Só faltava a gota d’água. E ela se chama Catar. A Fifa, o órgão máximo do futebol mundial, está ameaçada de morrer afogada num mar de lama. Há poucos dias da cerimônia de abertura da Copa no Brasil, o Sunday Times inglês lançou uma verdadeira “bomba” acusando o antigo presidente catariano da Confederação Asiática e vice-presidente da FIFA, de ter comprado o voto de uma boa parte do Comitê Executivo para atribuir ao Catar a organização da Copa de 2022.
E a compra dos votos não foi nada barato: 5 milhões de dólares em propinas. Na época, em 2010, o próprio presidente da organização, Joseph Blatter, havia declarado que dar esse presente para o Catar havia sido um “erro” e que as “pressões políticas”, da França e da Alemanha a favor dos catarianos haviam sido mais do que pesadas. E muita gente já havia achado estranho entregar a organização da Copa para um pequeno emirado do Golfo sem nenhuma tradição futebolística e onde os times terão que jogar numa temperatura de 50 graus à sombra. A coisa era tão absurda que o Catar prometeu construir arenas com ar condicionado no campo. Uma solução maluca que já desmoronou e que obrigou a Fifa a pensar em realizar a Copa no inverno europeu, no mês de dezembro. É areia demais, até para o caminhaozão da Fifa. Foi aberto um inquérito e começa a pressão para votar tudo de novo.

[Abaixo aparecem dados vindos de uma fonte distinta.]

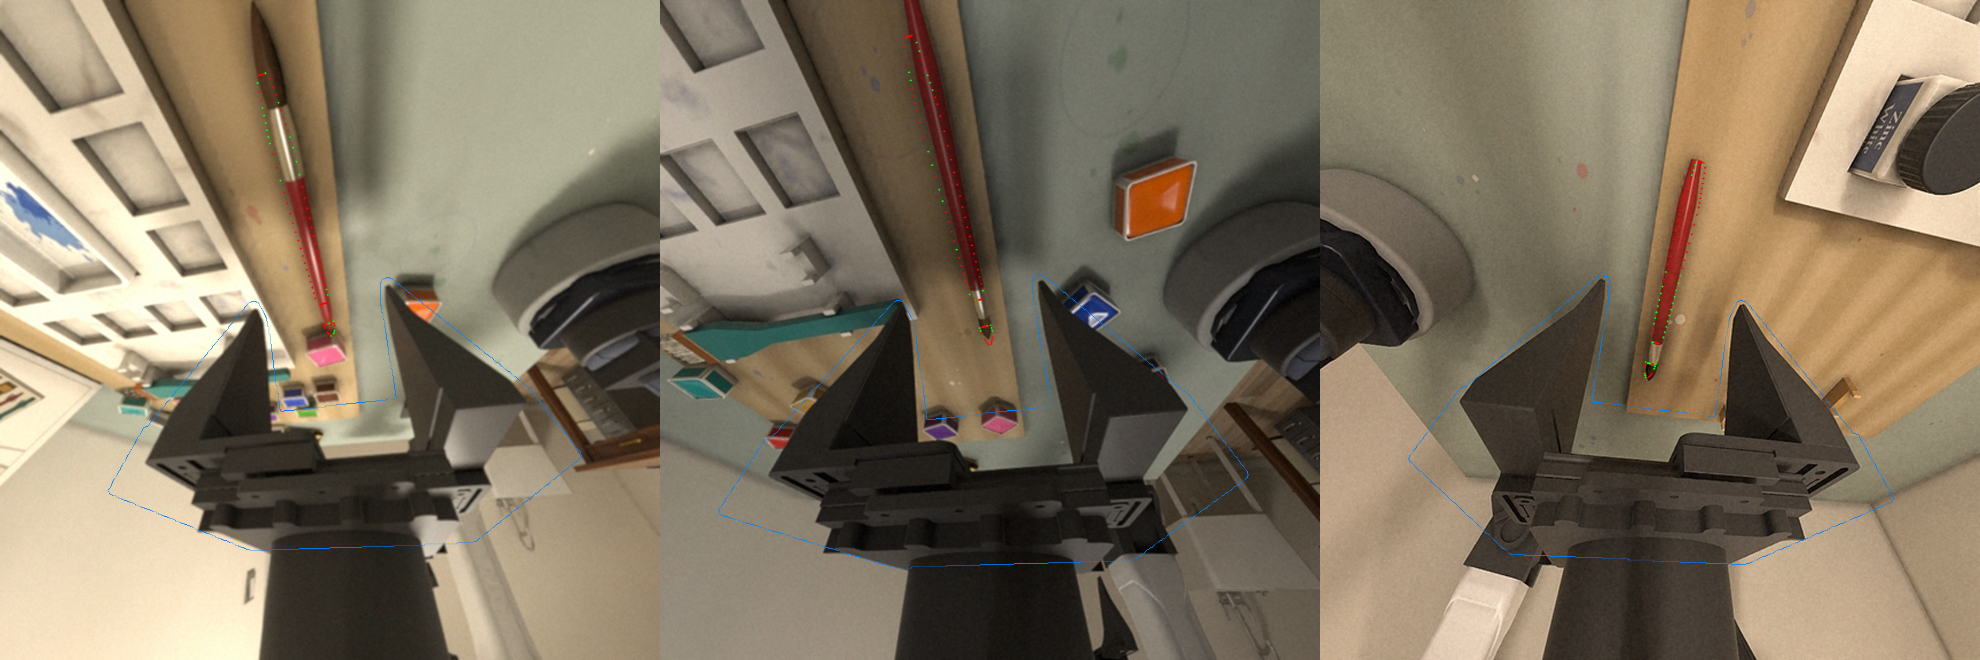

Esse último episódio na história dos escândalos de corrupção da Fifa é só mais um sinal alarmante da degenerescência da organização do futebol mundial. Até os anos 1970, o futebol internacional era um esporte lindo, um jogo de grandes times nacionais sem floreios. Hoje virou uma máquina caça-níqueis, uma potência mundial mobilizando bilhões de dólares, acima de qualquer controle. Quase um Estado à parte frente aos Estados nacionais, com suas regras próprias, suas exigências cada vez mais exorbitantes, seus contratos de publicidade e audiovisuais mirabolantes.
Foi o brasileiro João Havelange, presidente da Fifa durante 24 anos, que transformou o jogo num verdadeiro negócio da China. Foi ele que abriu as portas para as federações do mundo inteiro, transformando o jogo em esporte mundial e dobrando o número de participantes nas Copas do mundo. Foi ele também que inventou várias copas e torneios e abriu o caminho para os contratos milionários com as televisões do mundo. Com ele o jogo virou sobretudo um espetáculo – e cada vez mais caro.
Todos os países que organizaram uma Copa do mundo nas últimas décadas tiveram problemas de corrupção, de pressão política e de orçamentos estourados. Sediar a Copa é visto agora como um negócio bilionário para poucos e como um instrumento de orgulho e propaganda nacional para os governantes de turno. Rios de dinheiro são gastos com a desculpa esfarrapada de que as infra-estruturas criadas para o certame vão beneficiar o país e as populações locais. Na maioria dos casos isso foi sempre um ledo engano. O craques viraram estrelas milionárias de um espetáculo mundial e a maioria dos jogadores selecionados nos escretes nacionais jogam no exterior.
Os interesses financeiros no futebol são hoje tão impressionantes que conquistar o direito de organizar uma Copa virou uma guerra de foice no escuro. E a corrupção acaba correndo solta com a multiplicação de federações de países pobres e dirigentes escolhidos por clientelismo, todos ávidos de levar o “seu”.
Apesar da paixão que o planeta ainda tem pelo futebol e pelo talento de suas estrelas, fica cada vez mais difícil engolir toda a podridão que vem junto com a organização das Copas, com as suspeitas de jogos comprados de antemão e de árbitros corruptos. Até o Brasil está começando a manifestar e denunciar os desmandos e escândalos financeiros da Copa. Se a “pátria de chuteiras” está perdendo a fé no jogo é que a coisa vai muito mal. O caso do Catar estourou a boca do balão. Se o país perder o direito de organizar a Copa de 2022, isso significa que toda a estrutura de governo da Fifa vai ter que ser mudada. Vai sobrar cartão vermelho para muita gente.